Молчанье… Только слышно, как на Тунгуске, ухая, опускается лед.
После усталого затишья разговор начинается снова — и все о том же:
— Кольку-то я нажила, а больше родить не могла. В пекарне работала, мешки таскала… Степа меня и взял с ребенком… А что?! У других по два, по три набеганы, и то замуж выходют! В Непе я жила одна. Руки отнялись в пекарне. Врач Петухова уколы делала. Хорошая женщина была, потом пить стала, с партии ее исключили. Я говорю: 'Везите меня в Гаженку к родным. Руки, ноги не владеют, а мне пекарню принимать надо'. — Дед чего-то поправляет Евдокию. Она кричит на него: — Не ври! Не мешайся, Рома! Я в сорок шестом туда приехала; булочки тебе стряпала! Руки, ноги отнялись. На холоде работала. Дорошенко меня на ручках носил, с ложечки кормил… Рассолу бочку навели и в бочку меня сажали, восемь ванн сделала…
— А сын-то его?
— Нет, от другого… Я за Степу вышла, а Дорошенко пишет и пишет родным: если, мол, Дуся не вышла замуж, сообщите, я приеду, — победоносно взглядывает на деда, как будто мифический Дорошенко, если она захочет, хоть завтра сможет приехать… — Ох, какой хорошей был мужчина, уважительный. Он меня на ручках носил. Не то что ты! — Глаза у Евдокии сверкнули, седые космы вылезли из-под платка, сухонькая ручонка взлетела к дедовскому подбородку. — Он мне не писал, родным писал, раз пришла к сестре — смотрю, письмо на лампе лежит…
Дед очнулся, поднял голову:
— Хватит тебе… Ты у меня как Польша! Дуся аж взвизгнула:
— У меня никого не было! Я одного нажила! А люди по два, по три наживают! И отец мой не поляк, а самый настоящий хохол! Тата за всех меня любил! — Евдокия начинает подвывать, вытирая слезы концами кашемирового платка.
Я, чтобы отвлечь ее от печальных воспоминаний, опять перевожу разговор на песню:
— Дуся, давай мою любимую. — Стараюсь выводить красиво и правильно: 'Позарастали стежки- дорожки…' Ну конечно же, сейчас она вспомнит, подхватит, обмякнет голосом и сердцем, ведь пели же они эту вечную песню, сейчас вторить начнет; нет, слов не помнит! Дед в кальсонах, приподнявшись на кровати, из последних сил командует своей старухой:
— Да погоди ты, балаболка! Спой старинную песню, онкульскую, которую Лазарь Михайлович любил.

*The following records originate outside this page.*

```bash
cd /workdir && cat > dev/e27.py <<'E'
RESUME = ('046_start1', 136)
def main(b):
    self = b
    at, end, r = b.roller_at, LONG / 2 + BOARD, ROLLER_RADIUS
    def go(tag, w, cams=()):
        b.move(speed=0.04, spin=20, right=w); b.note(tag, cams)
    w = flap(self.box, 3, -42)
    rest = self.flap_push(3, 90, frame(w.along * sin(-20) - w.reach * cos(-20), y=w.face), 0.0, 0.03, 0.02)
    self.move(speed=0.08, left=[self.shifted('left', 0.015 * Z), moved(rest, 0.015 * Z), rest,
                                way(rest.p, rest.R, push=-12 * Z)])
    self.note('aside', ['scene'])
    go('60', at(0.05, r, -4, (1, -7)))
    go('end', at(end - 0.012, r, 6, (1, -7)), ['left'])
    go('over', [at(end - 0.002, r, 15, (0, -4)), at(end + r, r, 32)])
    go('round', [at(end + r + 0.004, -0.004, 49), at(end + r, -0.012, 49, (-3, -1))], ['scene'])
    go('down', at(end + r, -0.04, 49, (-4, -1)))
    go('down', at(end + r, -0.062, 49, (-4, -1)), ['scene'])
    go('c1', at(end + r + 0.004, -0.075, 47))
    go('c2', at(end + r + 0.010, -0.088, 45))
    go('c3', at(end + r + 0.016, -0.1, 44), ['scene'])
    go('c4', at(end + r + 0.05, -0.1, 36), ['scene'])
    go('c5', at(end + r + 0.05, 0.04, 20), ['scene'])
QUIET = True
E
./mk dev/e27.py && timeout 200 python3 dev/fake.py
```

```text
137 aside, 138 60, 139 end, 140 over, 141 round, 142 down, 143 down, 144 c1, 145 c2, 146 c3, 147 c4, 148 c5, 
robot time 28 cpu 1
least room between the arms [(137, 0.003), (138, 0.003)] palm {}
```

Евдокия не помнит онкульской песни, дед сбил ее с настроя и перехватил вожжи разговора на какое-то время в свои руки.
— Лазарь Михайлович, годок мой, утонул. Выпимши сел в лодку да по большой воде по верховке поплыл на тот берег — там у его на озерах сети. На берегу еще постоял и запел старинную онкульскую песню, — все ты забыла, старая, сел в лодку да и ушел за поворот… И с концами. Видать, лодка перевернулась, там кряжи, а вода — бешеная, верховая, на них и нанесло. Искали целую неделю, водолазов вызывали из Иркутска, а я сразу сказал — вода спадет, у Курьи искать надо. Так и вышло. Федька-моторист — месяц уже прошел — шпарит на моторе, глядь, у Курьи утопленник. Он и есть, Лазарь Михайлович, царство ему небесное, славный был мужик, фронтовик, но выпивать любил — ой любил! Всю Европу прошел, Чехословакию вызволял, Венгрию. Два ордена Славы! К третьему был представлен. Да по ранению в госпитале не нашли… Утоп… — Дед машет рукой, мол, жизнь — жистянка, поджимает губы. — Старинную онкульскую песню запел перед смертью, как в лодку сесть. Плохо дочери отца держали. Штаны оденет, грязи пулей не пробьешь. Не было ему никакого присмотру…
Дуся, чувствуя себя виноватой, что ничего не помнит — ни онкульской песни, ни 'Стежки-дорожки', в конце концов заявляет нам, что одну старинную она знает. Опять выходит на середину избы, поправляет платок, вытягивает руки по швам.